Smith is amused when I ask why she decided to audition, which included her trying out for the voice of Bart Simpson. That part went to Nancy Cartwright, who coincidentally also auditioned for Lisa. “Your wording is very gracious – ‘What made me decide to audition’. I was 23 at the time. I went out on everything, I wasn’t that choosey.”

But she still has strong memories of the first few months working on a then-untested concept. “The Fox network was brand new when The Tracey Ullman Show debuted. Half the country didn’t even get the channel at home. I thought too bad nobody gets to see this weird, hilarious cartoon we’re doing on this clever sketch-comedy show.”

But when The Simpsons got the green light to become a half hour series, Smith couldn’t believe it. “I was thrilled.”
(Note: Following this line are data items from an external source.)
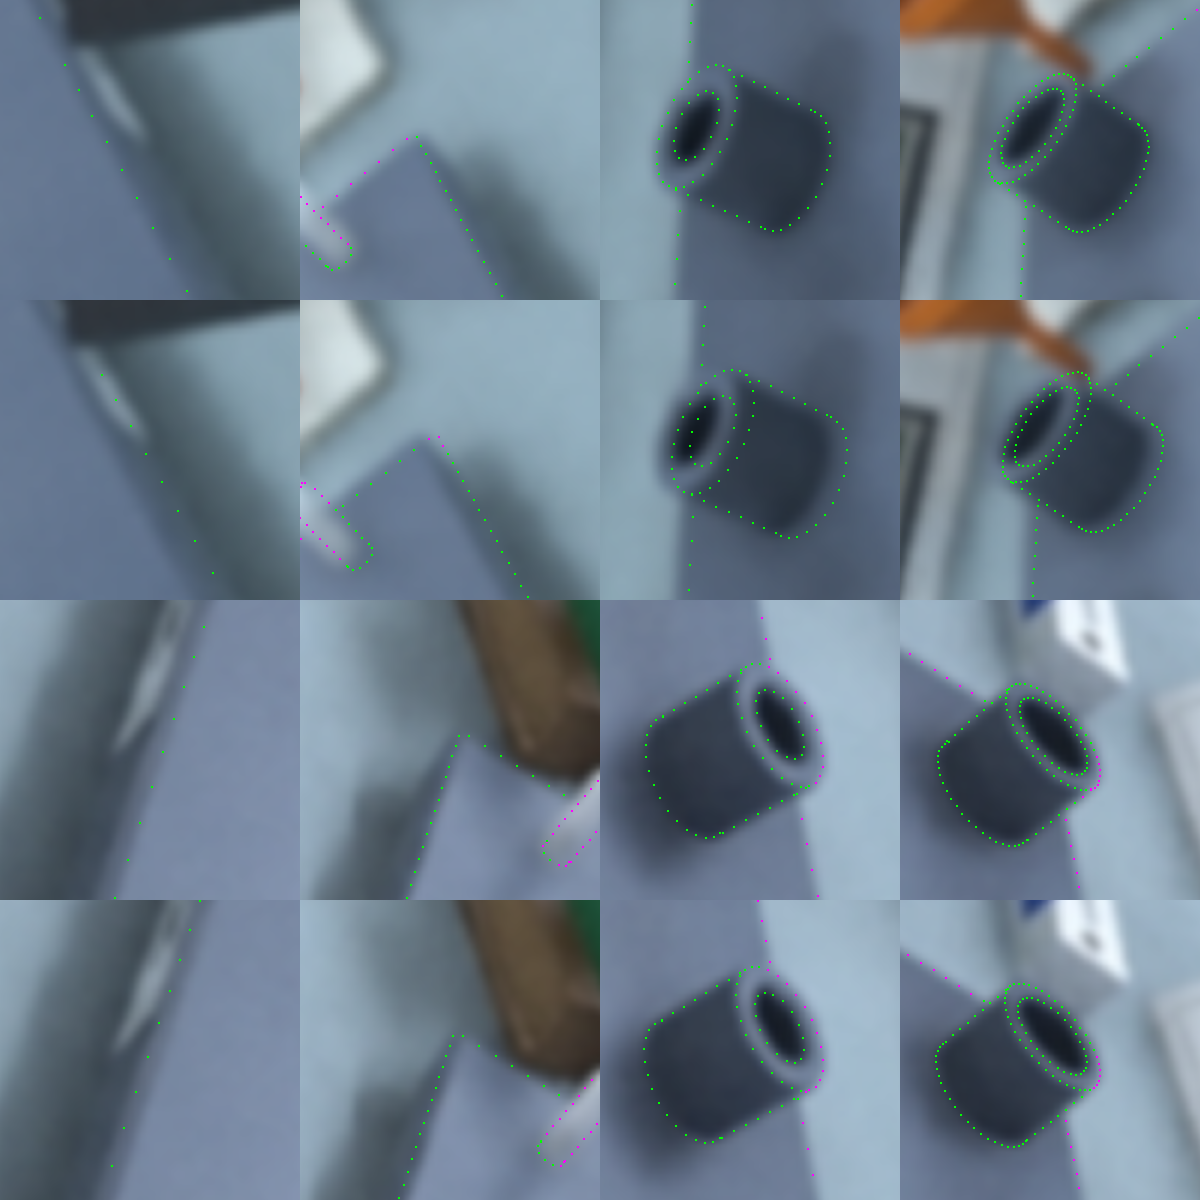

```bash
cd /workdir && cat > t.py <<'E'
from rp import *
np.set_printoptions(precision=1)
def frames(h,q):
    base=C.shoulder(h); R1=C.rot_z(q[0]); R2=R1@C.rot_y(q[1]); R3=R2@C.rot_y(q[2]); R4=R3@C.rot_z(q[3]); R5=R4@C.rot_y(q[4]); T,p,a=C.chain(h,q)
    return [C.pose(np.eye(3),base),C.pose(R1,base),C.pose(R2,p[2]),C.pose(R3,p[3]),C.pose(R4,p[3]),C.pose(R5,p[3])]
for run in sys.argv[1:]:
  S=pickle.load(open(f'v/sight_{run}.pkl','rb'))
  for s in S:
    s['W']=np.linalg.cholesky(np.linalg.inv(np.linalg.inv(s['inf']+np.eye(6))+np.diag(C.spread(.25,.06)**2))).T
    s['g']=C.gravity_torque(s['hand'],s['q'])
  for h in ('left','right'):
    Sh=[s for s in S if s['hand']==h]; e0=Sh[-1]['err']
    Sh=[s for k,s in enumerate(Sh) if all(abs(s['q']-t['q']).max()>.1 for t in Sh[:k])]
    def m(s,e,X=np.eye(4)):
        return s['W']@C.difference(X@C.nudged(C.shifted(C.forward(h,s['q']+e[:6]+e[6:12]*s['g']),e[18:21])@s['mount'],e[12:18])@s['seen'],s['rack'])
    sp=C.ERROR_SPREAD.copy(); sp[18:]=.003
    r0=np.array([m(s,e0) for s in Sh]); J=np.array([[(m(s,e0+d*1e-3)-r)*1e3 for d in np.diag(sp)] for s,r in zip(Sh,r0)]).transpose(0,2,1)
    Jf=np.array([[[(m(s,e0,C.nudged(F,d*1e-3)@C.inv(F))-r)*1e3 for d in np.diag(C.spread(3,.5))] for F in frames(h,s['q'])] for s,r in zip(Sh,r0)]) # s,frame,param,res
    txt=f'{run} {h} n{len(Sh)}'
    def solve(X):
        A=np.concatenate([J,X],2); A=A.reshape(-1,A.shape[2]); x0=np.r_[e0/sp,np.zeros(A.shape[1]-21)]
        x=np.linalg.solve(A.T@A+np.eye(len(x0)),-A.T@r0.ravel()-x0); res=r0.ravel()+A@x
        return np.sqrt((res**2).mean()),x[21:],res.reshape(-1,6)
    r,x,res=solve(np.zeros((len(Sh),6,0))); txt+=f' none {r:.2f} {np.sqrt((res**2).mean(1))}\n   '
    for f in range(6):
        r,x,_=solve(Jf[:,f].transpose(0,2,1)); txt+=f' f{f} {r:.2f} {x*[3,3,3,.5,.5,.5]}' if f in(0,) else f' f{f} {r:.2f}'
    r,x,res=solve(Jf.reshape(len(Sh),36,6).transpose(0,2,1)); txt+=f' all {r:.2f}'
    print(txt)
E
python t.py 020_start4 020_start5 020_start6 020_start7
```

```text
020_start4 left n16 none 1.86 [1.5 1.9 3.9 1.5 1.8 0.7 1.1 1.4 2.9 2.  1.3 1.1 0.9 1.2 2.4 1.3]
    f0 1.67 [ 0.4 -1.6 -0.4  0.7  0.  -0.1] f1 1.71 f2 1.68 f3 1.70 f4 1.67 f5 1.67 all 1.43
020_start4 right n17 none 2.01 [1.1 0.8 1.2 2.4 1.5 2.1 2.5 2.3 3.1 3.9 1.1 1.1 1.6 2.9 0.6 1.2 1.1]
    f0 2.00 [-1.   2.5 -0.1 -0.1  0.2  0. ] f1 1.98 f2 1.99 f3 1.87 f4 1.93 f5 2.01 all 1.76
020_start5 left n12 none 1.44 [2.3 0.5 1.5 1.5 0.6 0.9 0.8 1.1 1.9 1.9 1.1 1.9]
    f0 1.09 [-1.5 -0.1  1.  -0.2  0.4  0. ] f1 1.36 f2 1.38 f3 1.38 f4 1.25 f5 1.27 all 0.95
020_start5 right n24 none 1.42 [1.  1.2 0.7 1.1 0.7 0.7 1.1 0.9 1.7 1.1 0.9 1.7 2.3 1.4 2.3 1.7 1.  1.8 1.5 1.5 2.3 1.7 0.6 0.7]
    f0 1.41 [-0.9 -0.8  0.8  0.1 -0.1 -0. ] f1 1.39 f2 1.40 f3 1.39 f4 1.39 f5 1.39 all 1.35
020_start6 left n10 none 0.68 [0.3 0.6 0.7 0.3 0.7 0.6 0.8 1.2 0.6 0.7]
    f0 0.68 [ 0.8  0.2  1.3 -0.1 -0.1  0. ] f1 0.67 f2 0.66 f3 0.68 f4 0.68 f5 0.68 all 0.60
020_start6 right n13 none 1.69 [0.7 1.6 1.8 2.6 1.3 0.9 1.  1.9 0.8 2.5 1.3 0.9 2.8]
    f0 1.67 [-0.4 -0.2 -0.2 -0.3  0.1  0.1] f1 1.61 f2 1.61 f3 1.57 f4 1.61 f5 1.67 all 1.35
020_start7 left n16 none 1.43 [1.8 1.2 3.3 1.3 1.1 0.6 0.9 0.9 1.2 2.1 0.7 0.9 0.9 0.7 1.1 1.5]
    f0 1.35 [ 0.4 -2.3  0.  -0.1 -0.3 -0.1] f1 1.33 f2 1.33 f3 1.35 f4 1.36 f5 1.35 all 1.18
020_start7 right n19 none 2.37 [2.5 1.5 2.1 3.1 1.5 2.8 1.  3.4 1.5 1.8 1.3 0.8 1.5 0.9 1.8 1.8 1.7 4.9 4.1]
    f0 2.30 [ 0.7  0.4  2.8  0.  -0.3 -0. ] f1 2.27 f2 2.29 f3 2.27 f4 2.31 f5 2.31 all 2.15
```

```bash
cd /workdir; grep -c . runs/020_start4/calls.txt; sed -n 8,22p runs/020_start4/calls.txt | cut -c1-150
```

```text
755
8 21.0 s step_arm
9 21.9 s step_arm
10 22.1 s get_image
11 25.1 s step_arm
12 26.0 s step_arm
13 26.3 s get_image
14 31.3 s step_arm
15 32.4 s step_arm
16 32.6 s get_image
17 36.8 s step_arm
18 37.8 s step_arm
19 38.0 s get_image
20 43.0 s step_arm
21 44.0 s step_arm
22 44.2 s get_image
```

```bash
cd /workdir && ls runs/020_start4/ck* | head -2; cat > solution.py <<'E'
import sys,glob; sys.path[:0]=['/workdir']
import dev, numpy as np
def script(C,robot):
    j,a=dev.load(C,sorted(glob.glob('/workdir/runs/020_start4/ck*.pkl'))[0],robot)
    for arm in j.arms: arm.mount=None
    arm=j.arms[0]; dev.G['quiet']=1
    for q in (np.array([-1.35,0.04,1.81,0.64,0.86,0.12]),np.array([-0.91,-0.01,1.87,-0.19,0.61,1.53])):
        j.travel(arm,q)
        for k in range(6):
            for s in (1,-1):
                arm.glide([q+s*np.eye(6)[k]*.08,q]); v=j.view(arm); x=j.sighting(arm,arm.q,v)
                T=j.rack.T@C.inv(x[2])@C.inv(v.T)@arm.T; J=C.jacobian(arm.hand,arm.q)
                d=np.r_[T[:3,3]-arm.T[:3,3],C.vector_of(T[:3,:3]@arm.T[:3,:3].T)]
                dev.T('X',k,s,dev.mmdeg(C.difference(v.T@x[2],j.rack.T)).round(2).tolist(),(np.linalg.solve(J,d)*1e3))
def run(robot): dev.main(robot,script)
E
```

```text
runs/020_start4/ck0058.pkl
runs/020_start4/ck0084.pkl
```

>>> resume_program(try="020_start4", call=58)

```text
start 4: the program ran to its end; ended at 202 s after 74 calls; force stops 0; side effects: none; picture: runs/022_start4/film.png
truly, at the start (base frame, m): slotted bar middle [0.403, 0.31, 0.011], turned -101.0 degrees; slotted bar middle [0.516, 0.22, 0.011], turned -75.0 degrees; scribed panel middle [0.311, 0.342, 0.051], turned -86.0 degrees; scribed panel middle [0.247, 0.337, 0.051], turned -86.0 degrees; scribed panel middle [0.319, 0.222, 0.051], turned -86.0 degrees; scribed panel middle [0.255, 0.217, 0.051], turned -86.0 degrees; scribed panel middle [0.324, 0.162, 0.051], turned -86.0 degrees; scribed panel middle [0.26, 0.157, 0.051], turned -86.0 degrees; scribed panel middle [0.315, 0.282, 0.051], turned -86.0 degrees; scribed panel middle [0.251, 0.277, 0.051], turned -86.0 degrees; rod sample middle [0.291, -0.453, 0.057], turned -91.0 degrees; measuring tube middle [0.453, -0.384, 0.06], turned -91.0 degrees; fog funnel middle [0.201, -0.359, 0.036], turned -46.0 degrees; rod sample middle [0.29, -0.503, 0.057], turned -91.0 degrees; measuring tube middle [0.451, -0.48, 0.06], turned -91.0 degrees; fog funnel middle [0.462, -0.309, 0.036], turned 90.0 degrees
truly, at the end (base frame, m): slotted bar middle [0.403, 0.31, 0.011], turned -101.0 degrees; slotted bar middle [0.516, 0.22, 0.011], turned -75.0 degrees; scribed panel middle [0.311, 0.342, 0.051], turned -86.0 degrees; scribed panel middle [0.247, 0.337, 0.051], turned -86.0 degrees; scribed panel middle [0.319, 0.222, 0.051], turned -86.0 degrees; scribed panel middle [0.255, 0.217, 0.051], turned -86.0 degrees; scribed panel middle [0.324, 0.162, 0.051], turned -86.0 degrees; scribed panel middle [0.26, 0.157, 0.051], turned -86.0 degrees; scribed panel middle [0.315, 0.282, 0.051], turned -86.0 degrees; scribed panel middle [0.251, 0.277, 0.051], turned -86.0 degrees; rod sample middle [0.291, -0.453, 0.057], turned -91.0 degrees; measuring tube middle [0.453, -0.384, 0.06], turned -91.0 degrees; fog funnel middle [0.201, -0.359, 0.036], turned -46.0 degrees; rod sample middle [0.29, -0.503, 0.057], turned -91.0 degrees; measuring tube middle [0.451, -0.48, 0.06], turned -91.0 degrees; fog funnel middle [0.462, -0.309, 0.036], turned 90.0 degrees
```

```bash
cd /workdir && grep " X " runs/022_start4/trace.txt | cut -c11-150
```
By then she was learning that voicing a character, as opposed to being seen on screen or stage, did require some different acting techniques. “Because you have to convey everything vocally, everything about your delivery in voice-over has to be a little bit crisper and more vivid than when you can also use your face and body to express yourself.”

A large number of animated films record actors’ voices in separate studios, sometimes in different cities. But Smith says most of the time she and her fellow Simpsons cast are all in the same studio together when they record each episode. “We record the episodes all together like an old radio play.”

There is the occasional exception. When Flight of the Conchords’ Jemaine Clement and Bret McKenzie guest-voiced, some of the dialogue was recorded over the phone while the two were at home in Wellington. But Smith has met them in person. “They were every bit as entertaining as we hoped they’d be. That was a great day.”

Smith says she has also occasionally recorded dialogue over the phone so that she could juggle her commitments to other projects.

So is there more than just Smith’s voice in Lisa Is there a little bit of Smith in her character as well “I love Lisa Simpson. I really do. She’s perfect to me,” Smith says. “One of our most striking similarities is our sense of humour.

“[People] don’t confuse me with Lisa as much as they think I remember every detail of every episode we’ve done and then ask me about it. Full disclosure: I have one of the worst memories in the world.”

And Smith has her own view on why The Simpsons not only remains popular but is one of the few television shows of the past 30 years that really deserves to be described as a pop culture phenomenon. For her, it’s retaining creative control.

“I always thought it would be successful, but I thought it would be over in five years. [But] because we get no studio or network notes [we] don’t have too many cooks spoiling the soup. The writers are allowed to write for themselves.”